Pali lookout panorama, multiple exposure, vintage Diana F, Kodak Ektar 100

I’m starting to process some of the multitudes of images I captured on O’ahu this past December. The above photograph was taken at a tourist pull-off on the Pali Highway, a scenic route that takes you over (and through) the mountains from Honolulu to Kailua on the windward coast.

By its nature, it’s a shot that probably untold millions of tourists had taken before me and a shot that millions of untold tourists will continue to take in the future; in my imagination however, I’d like to think I was the first to use a vintage Diana F with Kodak Ektar 100 to make a multiple-exposure panoramic.

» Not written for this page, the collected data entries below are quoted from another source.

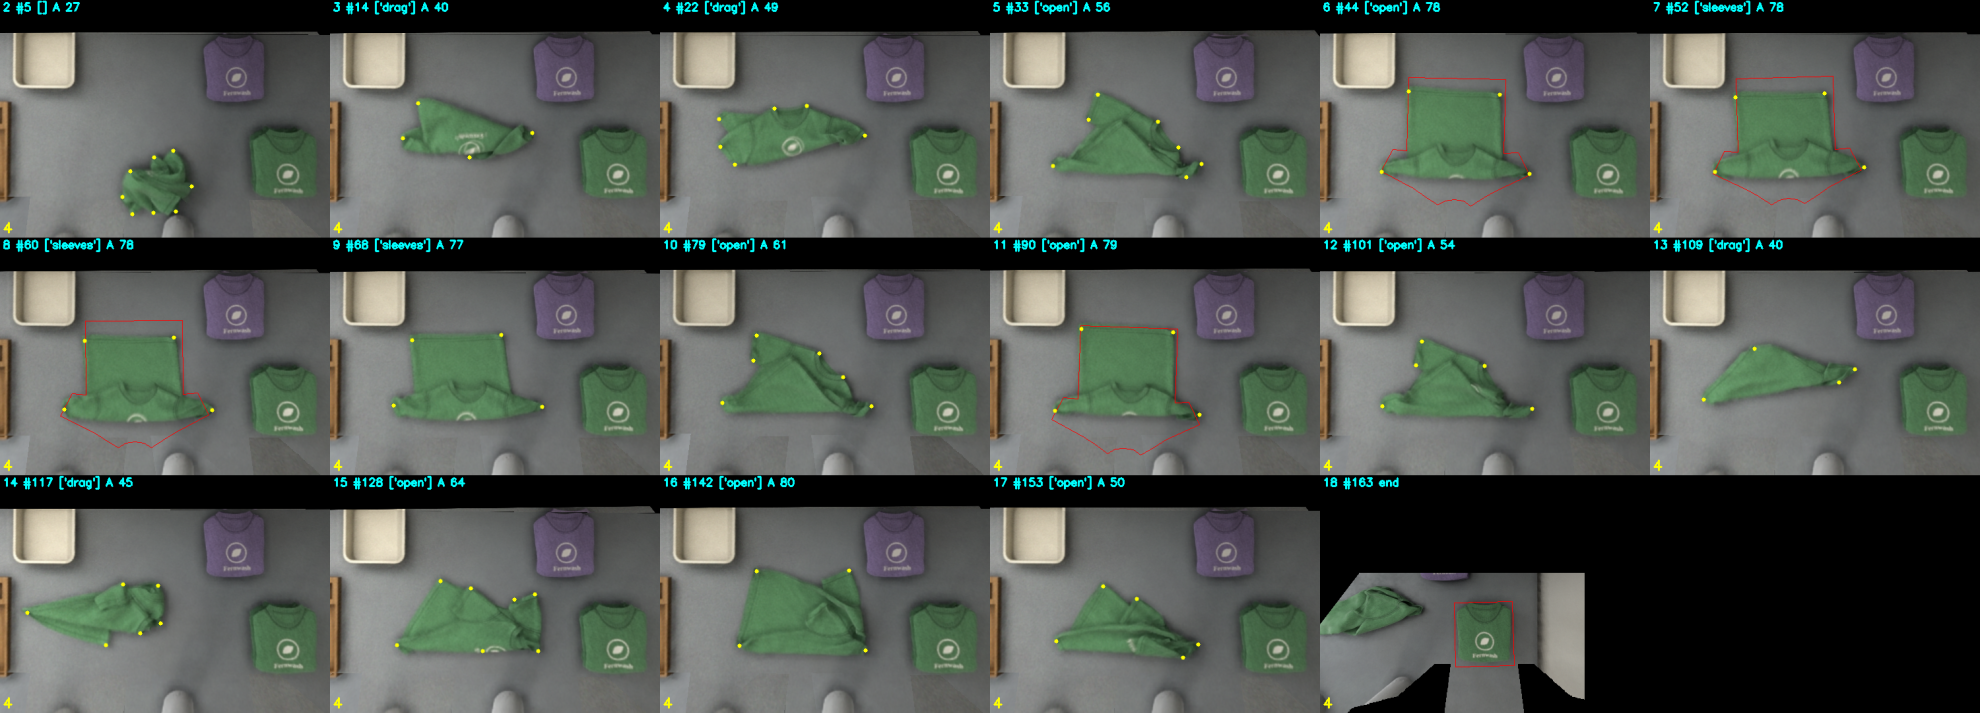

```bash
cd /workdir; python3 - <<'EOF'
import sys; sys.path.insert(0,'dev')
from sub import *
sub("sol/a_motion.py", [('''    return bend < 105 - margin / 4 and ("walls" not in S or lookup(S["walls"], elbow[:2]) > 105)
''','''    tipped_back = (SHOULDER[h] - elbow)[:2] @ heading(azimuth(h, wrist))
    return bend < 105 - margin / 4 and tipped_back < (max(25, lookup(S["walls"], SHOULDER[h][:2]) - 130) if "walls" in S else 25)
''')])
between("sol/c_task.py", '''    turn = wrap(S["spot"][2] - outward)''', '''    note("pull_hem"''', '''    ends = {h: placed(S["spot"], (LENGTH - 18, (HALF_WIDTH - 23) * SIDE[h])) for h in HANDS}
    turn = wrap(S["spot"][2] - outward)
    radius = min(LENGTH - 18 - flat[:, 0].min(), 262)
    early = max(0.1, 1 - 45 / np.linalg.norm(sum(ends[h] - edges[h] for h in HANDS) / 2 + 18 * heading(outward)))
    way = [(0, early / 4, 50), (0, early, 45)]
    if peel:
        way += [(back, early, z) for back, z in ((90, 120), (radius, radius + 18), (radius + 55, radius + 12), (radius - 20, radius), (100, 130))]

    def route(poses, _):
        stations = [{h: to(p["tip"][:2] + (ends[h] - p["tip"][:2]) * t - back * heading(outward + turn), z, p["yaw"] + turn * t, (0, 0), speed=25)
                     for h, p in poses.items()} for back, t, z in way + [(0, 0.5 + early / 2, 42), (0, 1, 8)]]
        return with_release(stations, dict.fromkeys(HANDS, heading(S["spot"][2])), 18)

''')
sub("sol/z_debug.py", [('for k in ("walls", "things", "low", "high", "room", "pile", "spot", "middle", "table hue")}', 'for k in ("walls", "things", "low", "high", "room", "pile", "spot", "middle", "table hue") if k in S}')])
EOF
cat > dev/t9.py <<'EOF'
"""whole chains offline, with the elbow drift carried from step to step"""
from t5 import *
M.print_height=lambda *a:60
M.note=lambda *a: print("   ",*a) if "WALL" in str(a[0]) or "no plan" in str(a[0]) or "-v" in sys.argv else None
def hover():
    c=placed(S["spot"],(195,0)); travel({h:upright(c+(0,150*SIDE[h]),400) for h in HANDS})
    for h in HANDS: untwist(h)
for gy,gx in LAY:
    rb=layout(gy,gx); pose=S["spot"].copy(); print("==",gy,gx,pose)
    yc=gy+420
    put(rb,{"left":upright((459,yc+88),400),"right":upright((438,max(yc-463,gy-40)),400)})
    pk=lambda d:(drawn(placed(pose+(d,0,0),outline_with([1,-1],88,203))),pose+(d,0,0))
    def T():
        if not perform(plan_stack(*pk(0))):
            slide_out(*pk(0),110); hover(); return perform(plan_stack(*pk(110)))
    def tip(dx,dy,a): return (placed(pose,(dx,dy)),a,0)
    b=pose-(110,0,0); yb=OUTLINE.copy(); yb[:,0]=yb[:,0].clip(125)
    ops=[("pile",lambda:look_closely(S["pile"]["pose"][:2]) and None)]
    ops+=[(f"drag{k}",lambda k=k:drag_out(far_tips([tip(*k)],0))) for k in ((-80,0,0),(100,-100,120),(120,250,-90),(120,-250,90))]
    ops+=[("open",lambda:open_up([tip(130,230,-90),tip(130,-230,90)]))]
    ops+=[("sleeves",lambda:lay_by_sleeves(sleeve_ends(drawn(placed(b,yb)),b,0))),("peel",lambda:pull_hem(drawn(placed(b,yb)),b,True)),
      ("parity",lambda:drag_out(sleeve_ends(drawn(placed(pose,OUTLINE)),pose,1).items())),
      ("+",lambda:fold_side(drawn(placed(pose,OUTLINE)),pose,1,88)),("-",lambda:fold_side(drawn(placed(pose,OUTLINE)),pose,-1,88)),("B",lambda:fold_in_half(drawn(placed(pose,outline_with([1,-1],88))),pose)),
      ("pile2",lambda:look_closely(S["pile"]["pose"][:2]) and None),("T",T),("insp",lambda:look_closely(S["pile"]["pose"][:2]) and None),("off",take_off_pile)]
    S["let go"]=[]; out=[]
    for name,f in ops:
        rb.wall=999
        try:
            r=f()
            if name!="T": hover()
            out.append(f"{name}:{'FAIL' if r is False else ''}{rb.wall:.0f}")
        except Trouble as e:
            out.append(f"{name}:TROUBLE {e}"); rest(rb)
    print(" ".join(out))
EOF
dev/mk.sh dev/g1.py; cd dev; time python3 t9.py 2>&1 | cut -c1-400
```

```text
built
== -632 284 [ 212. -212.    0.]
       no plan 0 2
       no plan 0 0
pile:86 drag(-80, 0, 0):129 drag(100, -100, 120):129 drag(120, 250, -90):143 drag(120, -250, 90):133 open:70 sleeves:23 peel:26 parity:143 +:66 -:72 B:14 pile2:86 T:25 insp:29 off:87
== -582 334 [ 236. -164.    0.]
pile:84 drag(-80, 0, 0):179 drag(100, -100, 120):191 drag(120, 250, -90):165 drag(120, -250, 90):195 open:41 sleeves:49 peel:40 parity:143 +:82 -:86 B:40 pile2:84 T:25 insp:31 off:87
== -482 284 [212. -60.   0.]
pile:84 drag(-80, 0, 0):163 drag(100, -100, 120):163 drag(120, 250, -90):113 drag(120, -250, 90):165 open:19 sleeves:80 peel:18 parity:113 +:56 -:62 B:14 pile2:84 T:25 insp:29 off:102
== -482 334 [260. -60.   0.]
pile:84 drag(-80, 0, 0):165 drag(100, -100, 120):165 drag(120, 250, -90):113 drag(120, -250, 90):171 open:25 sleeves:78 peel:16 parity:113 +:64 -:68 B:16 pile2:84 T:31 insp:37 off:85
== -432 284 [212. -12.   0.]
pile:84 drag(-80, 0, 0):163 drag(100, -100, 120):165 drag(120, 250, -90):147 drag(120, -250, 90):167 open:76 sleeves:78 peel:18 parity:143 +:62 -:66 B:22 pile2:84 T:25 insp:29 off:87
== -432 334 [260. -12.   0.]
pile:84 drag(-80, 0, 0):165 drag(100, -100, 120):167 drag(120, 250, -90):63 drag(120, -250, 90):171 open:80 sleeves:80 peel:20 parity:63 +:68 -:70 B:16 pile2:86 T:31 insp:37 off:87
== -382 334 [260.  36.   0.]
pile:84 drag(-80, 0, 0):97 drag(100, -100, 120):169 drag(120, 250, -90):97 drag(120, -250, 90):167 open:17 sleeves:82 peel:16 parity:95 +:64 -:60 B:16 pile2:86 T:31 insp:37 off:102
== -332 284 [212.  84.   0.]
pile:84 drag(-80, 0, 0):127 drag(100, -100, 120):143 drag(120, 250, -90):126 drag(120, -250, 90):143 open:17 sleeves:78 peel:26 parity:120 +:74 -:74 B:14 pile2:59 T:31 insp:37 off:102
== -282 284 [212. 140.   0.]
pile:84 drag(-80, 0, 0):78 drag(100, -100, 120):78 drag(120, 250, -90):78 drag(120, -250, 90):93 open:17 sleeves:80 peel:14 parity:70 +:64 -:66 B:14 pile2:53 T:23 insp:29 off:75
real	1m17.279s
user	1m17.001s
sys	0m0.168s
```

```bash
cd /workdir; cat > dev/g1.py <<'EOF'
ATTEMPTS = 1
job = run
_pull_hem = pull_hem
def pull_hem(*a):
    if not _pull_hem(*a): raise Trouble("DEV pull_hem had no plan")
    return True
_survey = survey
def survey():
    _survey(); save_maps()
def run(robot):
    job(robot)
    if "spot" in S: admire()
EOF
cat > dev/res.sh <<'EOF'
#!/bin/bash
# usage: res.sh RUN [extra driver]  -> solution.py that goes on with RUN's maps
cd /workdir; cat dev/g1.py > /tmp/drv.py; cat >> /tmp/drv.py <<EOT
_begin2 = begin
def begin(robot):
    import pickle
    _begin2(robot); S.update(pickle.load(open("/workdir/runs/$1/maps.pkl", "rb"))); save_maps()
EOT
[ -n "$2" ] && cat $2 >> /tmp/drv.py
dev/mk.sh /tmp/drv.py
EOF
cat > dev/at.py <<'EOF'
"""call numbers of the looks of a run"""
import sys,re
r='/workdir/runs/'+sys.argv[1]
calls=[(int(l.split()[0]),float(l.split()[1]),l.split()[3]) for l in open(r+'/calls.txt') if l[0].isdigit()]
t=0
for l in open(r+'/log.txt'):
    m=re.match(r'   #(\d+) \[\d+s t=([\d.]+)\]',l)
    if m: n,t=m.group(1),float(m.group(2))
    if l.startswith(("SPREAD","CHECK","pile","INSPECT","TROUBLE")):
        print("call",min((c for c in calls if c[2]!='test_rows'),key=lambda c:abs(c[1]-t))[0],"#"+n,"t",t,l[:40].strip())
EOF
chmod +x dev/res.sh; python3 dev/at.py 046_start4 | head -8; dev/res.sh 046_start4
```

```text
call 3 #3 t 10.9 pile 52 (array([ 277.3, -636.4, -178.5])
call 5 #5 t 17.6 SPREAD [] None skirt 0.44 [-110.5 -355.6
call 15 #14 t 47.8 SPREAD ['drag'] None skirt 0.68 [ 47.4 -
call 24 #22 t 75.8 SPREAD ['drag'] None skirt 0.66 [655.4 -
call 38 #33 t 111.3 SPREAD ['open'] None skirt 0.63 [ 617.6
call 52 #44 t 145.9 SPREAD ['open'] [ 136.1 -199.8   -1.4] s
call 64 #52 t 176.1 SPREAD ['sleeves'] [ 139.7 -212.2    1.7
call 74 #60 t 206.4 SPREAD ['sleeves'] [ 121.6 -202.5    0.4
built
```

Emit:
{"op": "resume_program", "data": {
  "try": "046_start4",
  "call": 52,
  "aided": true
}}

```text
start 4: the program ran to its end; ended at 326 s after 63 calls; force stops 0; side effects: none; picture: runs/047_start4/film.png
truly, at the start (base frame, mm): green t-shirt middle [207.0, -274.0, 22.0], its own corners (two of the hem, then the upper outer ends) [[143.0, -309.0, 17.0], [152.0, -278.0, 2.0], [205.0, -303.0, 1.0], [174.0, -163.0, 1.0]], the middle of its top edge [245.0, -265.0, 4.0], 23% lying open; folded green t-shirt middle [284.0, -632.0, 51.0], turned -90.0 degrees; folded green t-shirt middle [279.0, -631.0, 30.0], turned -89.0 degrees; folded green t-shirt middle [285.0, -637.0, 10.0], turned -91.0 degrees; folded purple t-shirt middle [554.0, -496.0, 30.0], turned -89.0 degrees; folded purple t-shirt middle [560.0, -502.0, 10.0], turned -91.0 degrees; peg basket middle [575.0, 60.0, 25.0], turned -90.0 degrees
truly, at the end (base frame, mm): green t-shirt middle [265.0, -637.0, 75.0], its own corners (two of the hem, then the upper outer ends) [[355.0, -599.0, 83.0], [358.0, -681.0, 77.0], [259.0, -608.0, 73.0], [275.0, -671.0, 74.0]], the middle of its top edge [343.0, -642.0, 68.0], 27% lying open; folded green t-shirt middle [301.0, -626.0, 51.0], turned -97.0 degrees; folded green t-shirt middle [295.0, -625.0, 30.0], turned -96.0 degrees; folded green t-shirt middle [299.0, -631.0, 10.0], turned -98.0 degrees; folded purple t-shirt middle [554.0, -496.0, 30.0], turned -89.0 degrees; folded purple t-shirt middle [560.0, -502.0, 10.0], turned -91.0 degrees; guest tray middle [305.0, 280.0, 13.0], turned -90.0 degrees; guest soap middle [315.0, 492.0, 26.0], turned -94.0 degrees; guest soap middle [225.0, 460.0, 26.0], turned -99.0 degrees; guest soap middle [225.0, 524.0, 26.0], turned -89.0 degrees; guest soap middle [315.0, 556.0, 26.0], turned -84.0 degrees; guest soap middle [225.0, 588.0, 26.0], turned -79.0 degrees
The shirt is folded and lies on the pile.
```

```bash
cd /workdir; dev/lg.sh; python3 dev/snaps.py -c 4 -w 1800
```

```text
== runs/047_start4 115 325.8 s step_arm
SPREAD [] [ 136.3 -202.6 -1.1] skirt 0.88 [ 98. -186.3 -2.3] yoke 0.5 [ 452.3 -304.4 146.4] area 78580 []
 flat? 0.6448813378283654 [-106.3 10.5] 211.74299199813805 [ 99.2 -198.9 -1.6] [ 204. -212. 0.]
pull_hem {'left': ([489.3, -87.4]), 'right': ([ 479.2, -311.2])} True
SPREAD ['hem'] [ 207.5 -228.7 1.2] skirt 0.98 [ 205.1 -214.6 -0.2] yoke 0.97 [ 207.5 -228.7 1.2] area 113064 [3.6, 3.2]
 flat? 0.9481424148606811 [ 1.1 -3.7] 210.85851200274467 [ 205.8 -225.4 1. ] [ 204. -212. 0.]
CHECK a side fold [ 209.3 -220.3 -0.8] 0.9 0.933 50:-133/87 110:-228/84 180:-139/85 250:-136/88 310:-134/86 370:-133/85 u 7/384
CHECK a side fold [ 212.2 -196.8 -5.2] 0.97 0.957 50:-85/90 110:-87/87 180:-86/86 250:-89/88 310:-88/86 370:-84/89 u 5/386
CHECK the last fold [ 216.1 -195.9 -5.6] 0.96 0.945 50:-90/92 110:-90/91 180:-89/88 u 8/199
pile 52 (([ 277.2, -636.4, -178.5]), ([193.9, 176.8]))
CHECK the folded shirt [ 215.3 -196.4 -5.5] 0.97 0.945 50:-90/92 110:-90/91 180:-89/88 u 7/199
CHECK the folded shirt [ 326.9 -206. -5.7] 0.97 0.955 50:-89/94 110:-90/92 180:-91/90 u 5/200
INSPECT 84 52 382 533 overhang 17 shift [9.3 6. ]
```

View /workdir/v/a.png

I’ll continue to process these images for now, as my wife is itching to scrapbook/album our entire vacation and wants to see what I have to contribute. So, I’ll post anything of interest here and then bulk load the rest up to flickr.

In blog news:

  • – I’m learning enough CSS to finally tweak most of the little things that I disliked about the blog layout. I’m still not 100% satisfied, as I still don’t truly understand why certain aspects refuse to change, despite my better efforts; but I’ll continue to work on it.
  • – If anyone out there is knowledgeable in WordPress, how do I get to fool around with the ‘dynamic_sidebar’? I want to have widget-specific CSS, but the sidebar doesn’t separate label widgets independently. Am I even making any sense?